OPINION filed. Signed by Judge Freda L. Wolfson on 10/8/2014. (eaj)
*NOT FOR PUBLICATION*
UNITED STATES DISTRICT COURT
DISTRICT OF NEW JERSEY
Civil Action No. 14-2212 (FLW)
A-1 LIMOUSINE, INC.,
WOLFSON, United States District Judge:
This civil action, brought by Plaintiff Natan Naider (“Plaintiff”), arises out of
allegations that Defendant A-1 Limousine, Inc. (“Defendant”) violated the Fair Labor
Standards Act, 29 U.S.C. § 201, et seq. (“FLSA”), for failure to pay overtime wages to
Plaintiff and other similarly situated employees. Presently before the Court is a
motion to dismiss filed by Defendant, arguing that Plaintiff has failed to sufficiently
plead a valid collective action under the FLSA because Plaintiff does not make
substantial allegations that other employees were treated similarly. For reasons set
forth below, the Court DENIES Defendant’s motion.
For the purpose of this motion, the Court will take the allegations in the
Complaint as true, and only recount pertinent facts. Plaintiff was hired by Defendant
on July 18, 2008 as a limousine driver. Compl. ¶ 11. Defendant also hired other
drivers during the 3 year period prior to the filing of the Complaint, who performed
similar job functions as Plaintiff. Compl. ¶¶ 12-13. According to the Complaint,
Plaintiff and other drivers routinely worked in excess of 40 hours a week, but were
compensated for the same hourly rate for all hours worked, regardless of whether any
of those hours were overtime.
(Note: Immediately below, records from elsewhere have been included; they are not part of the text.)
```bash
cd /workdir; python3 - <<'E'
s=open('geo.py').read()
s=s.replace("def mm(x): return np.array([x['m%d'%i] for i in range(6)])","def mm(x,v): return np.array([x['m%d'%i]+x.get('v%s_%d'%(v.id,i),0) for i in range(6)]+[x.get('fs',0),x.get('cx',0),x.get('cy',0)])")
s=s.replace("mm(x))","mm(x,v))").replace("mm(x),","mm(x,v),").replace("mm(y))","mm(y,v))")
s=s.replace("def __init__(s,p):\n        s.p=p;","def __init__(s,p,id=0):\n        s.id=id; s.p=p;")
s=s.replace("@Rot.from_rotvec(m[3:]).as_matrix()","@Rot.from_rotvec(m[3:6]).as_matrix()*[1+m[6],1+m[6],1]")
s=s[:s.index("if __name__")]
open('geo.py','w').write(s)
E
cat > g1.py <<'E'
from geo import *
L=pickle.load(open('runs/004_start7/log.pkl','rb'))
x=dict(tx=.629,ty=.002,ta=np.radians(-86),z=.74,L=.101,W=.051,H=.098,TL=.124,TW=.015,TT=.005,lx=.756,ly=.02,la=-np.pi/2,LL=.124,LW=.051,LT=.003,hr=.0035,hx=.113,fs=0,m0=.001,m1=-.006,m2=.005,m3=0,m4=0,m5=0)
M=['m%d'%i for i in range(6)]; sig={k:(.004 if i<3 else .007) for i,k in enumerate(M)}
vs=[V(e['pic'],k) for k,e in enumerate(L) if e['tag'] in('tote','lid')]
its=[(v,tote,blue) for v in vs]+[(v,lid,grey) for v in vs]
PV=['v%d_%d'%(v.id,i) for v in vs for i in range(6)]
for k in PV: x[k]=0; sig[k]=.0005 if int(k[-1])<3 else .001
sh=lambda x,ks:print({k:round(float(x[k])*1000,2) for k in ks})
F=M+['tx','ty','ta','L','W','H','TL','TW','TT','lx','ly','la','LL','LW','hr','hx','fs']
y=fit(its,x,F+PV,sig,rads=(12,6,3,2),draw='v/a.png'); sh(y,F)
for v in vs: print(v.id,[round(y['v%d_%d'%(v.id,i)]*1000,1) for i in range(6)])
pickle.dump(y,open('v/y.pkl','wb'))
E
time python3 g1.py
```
Compl. ¶¶ 15-17. Plaintiff avers that although he and
other drivers received additional compensation in the form of “gratuities,” these
gratuities are not tips for the purpose of FLSA because Defendant charged them as
flat fees/service charges that were not at the discretion of the customers. Compl. ¶¶
18-19. Therefore, Plaintiff alleges that he and other similarly situated employees are
entitled to overtime compensation for hours worked in excess of 40 hours a week
during the relevant period, which is one and one half times the base hourly rate as
required by the FLSA. Compl. ¶¶ 29-30.
In the instant matter, Defendant moves to dismiss the collective action
allegations on the basis that Plaintiff has failed to provide factual averments that
other employees, i.e., drivers, were denied overtime compensation. Thus, Defendant
claims that Plaintiff’s collective action under the FLSA cannot stand.
STANDARD OF REVIEW
Under Rule 12(b)(6), “courts are required to accept all well-pleaded allegations
in the complaint as true and to draw all reasonable inferences in favor of the nonmoving party.” Phillips v. Cnty. of Allegheny, 515 F.3d 224, 230 (3d Cir. 2008) (citing
In re Rockefeller Ctr. Props. Secs. Litig., 311 F.3d 198, 215-16 (3d Cir. 2002)).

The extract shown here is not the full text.